The Hint family has been implicated in tumor suppression. Int2, a member of the superfamily of histidine triad proteins, has been localized exclusively in mitochondria, near the contact sites of the inner membrane. This enzyme is highly expressed in the liver, where it has been shown to stimulate mitochondrial lipid metabolism, respiration, and glucose homeostasis. Hint2 modulates cytoplasmic and mitochondrial Ca2+ dynamics by stimulating the activity of the mitochondrial respiratory chain. It appears that the absence of Hint2 leads to a premature opening of the mitochondrial permeability transition pore (mPTP) in mitochondrial suspensions. As such, HINT2 plays a prominent role in mitochondrial cell death signaling (e.g. apoptosis) and in ischemia-reperfusion injury (for instance during heart attacks) through calcium homeostasis.
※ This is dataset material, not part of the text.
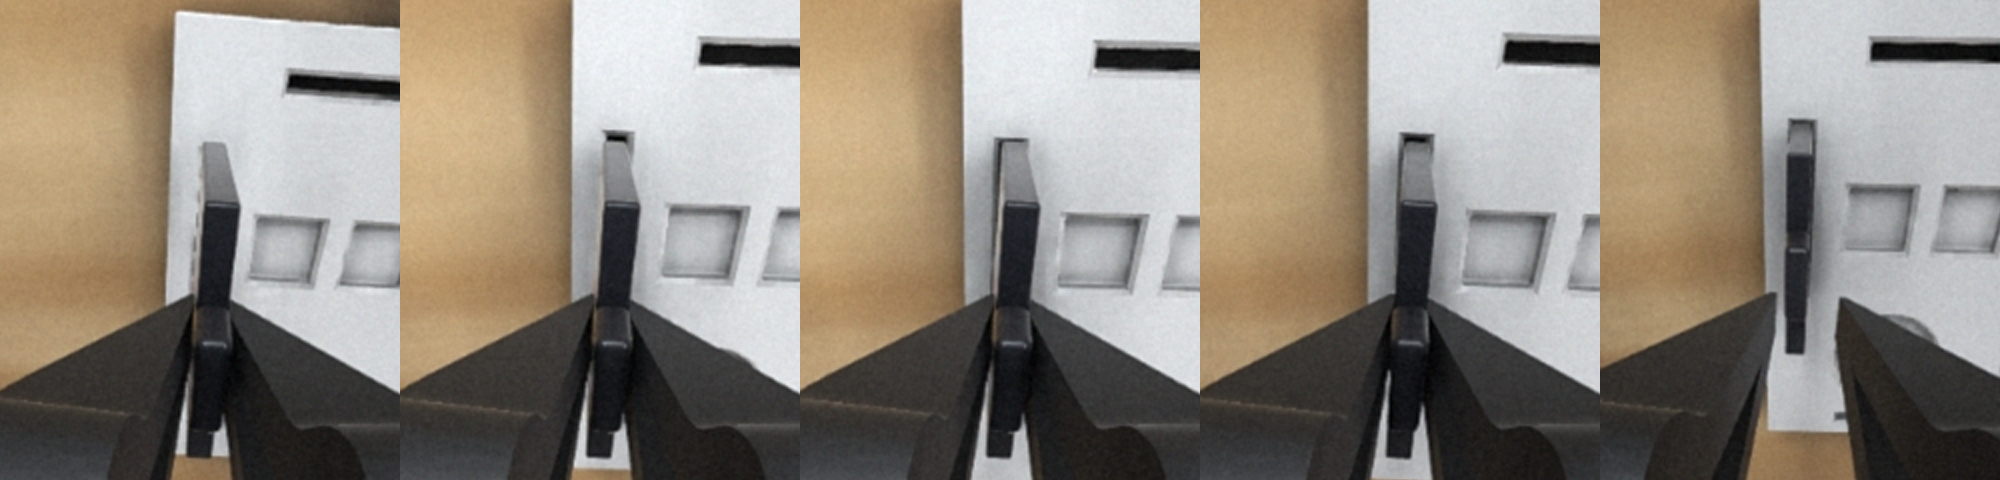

In particular, HINT2 is also observed to be upregulated in breast, pancreatic, and colon cancer cells, while it is downregulated in hepatocellular carcinoma and endometrial cancer. Its exact role in tumor suppression remains unknown, though studies suggest it may promote apoptosis in hepatocellular carcinoma and endometrial cancer. In double knockout Hint2 mice, higher acylation and morphological alterations were observed in the mitochondria, suggesting that Hint2 may regulate glucose and lipid metabolism.

== Interactions ==

Currently, HINT2 has no known protein-protein interaction partners.